Lopez’s placement only became an issue after Catterall’s demotion following his questionable loss to Taylor, at which point Lopez advanced to number two. The lofty position became of concern to both Catterall and Ramirez, due to the speculation that Taylor will soon move up to welterweight and thus vacate his multiple junior welterweight belts.

Such a move would leave Lopez in the most favorable position to next challenge Paro for the vacant WBO belt.

The WBO walked back its latest ranking update, in fact demoting Lopez one spot lower than his original placement.

“This Committee agrees that both Lopez and Ramirez significantly satisfy the applicable rating criteria,” noted Viruet. “Furthermore, it is undisputed that their amateur records, their impressive professional records, world championship accomplishments, quality of opposition, their level of activity, their TV exposure, recognitions, and other relevant factors merits that their applications be fairly decided. Emphasizing each of the participants’ most recent fights, were, for Ramirez, was a victory against then number sixth ranked contender and former two division world champion, Jose Pedraza, on March 4, 2022.

“Mr. Teofimo Lopez’s last fight was in October 2021, against George Kambosos. Mr. Lopez suffered a Split Decision loss. Mr. Lopez has not fought in five months albeit his representative alleges, by implication, that claims that it may be the result of his alleged prior pre-existing medical condition. Certainly, the win/loss status in the boxer’s career is a significant factor where fighters have similar, but subtle distinctions regarding their professional merits. Thus, Jose Ramirez win over Pedraza, and Teofimo Lopez’ loss against George Kambosos, creates, therefore, a balance favoring Jose Ramirez higher ranking over Teofimo Lopez in the in the WBO World Jr. Welterweight Ratings.”

Taylor is presently on the hook to next defend versus WBA mandatory challenger Alberto Puello, a fight that was formally ordered earlier this month by the WBA.

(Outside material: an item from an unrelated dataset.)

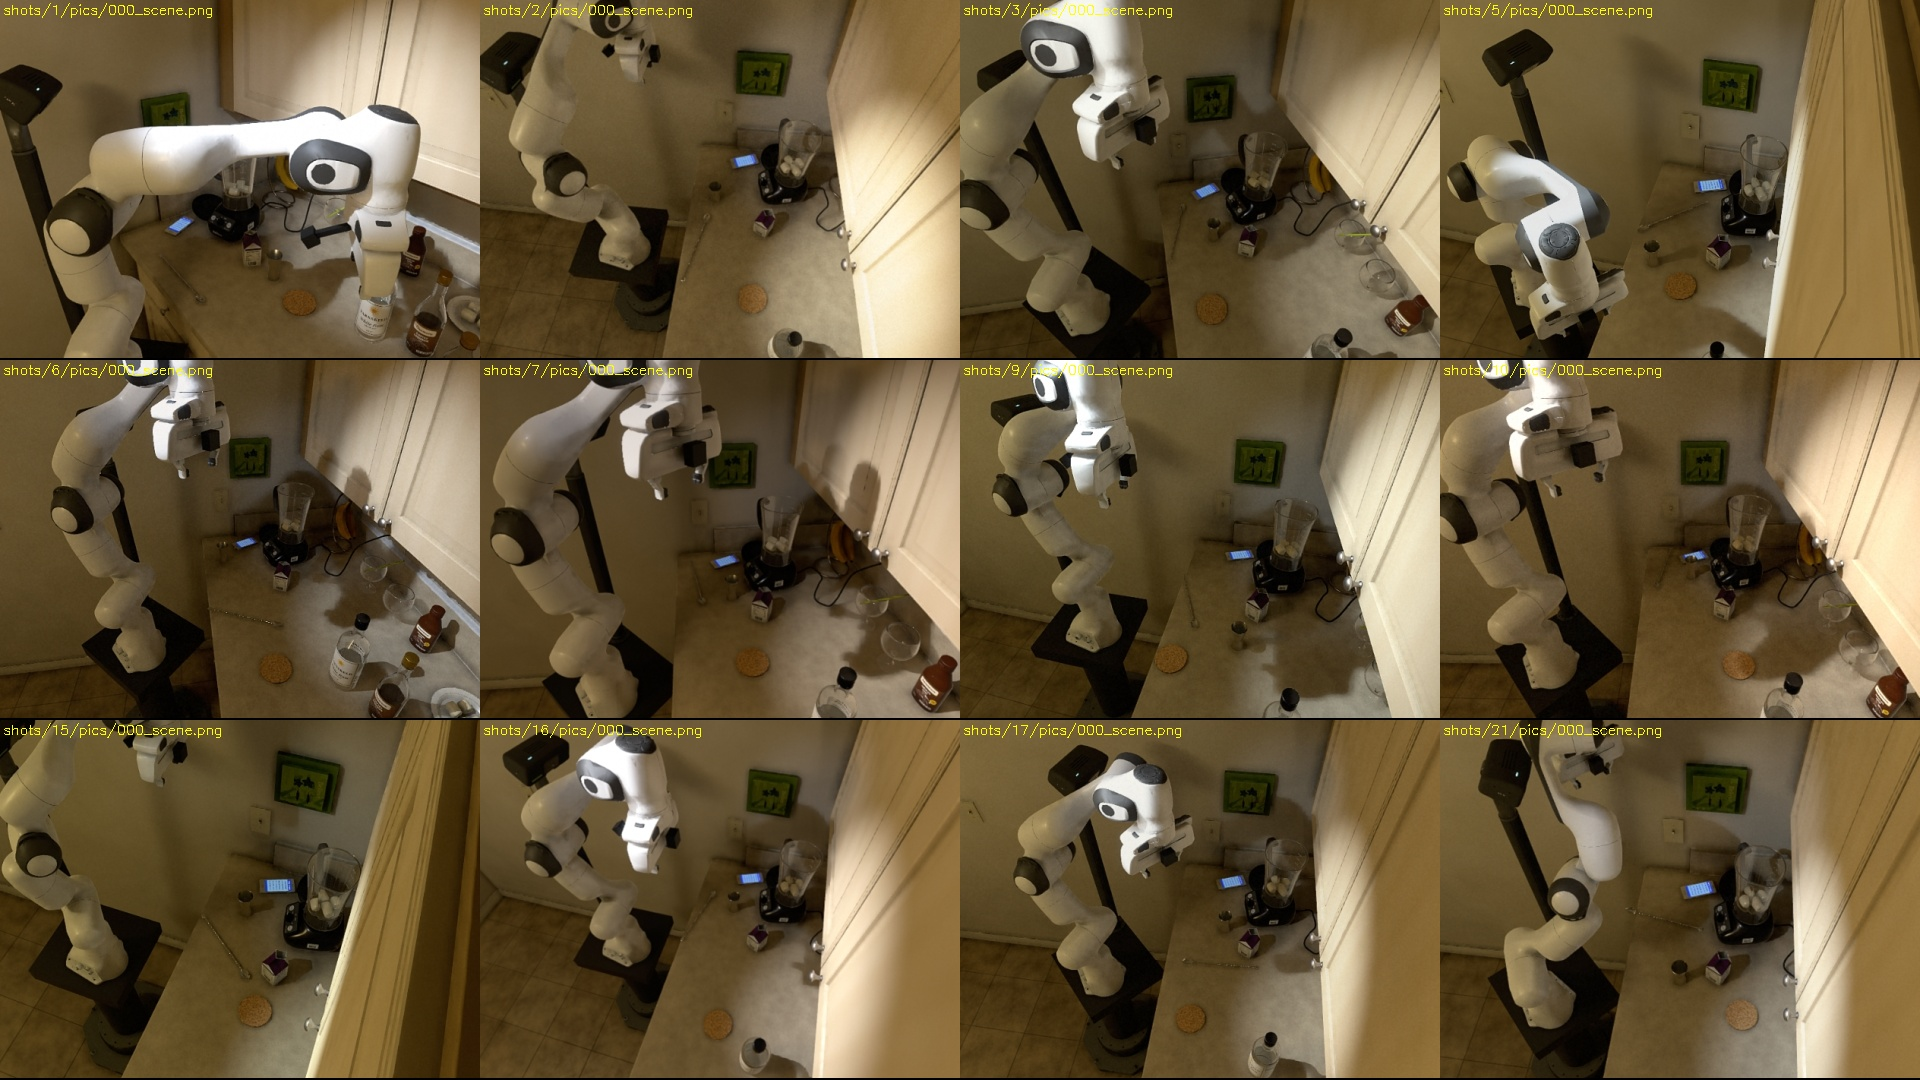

Should the Scottish southpaw move forward with the fight, the titles will remain in his possession at least through that point. If Taylor opts otherwise, the WBA belt would at least become vacant and likely with the WBC to soon follow. Zepeda remains the mandatory challenger and unwilling to budge from that position.

If all four belts are vacated, Ramirez then gets to choose whether to challenge Zepeda in a rematch for the WBC title or versus the unbeaten Paro for the WBO belt.

Should a Ramirez-Zepeda rematch come about, Catterall would still have a favorable shot at a vacant title fight with Paro for the WBO belt.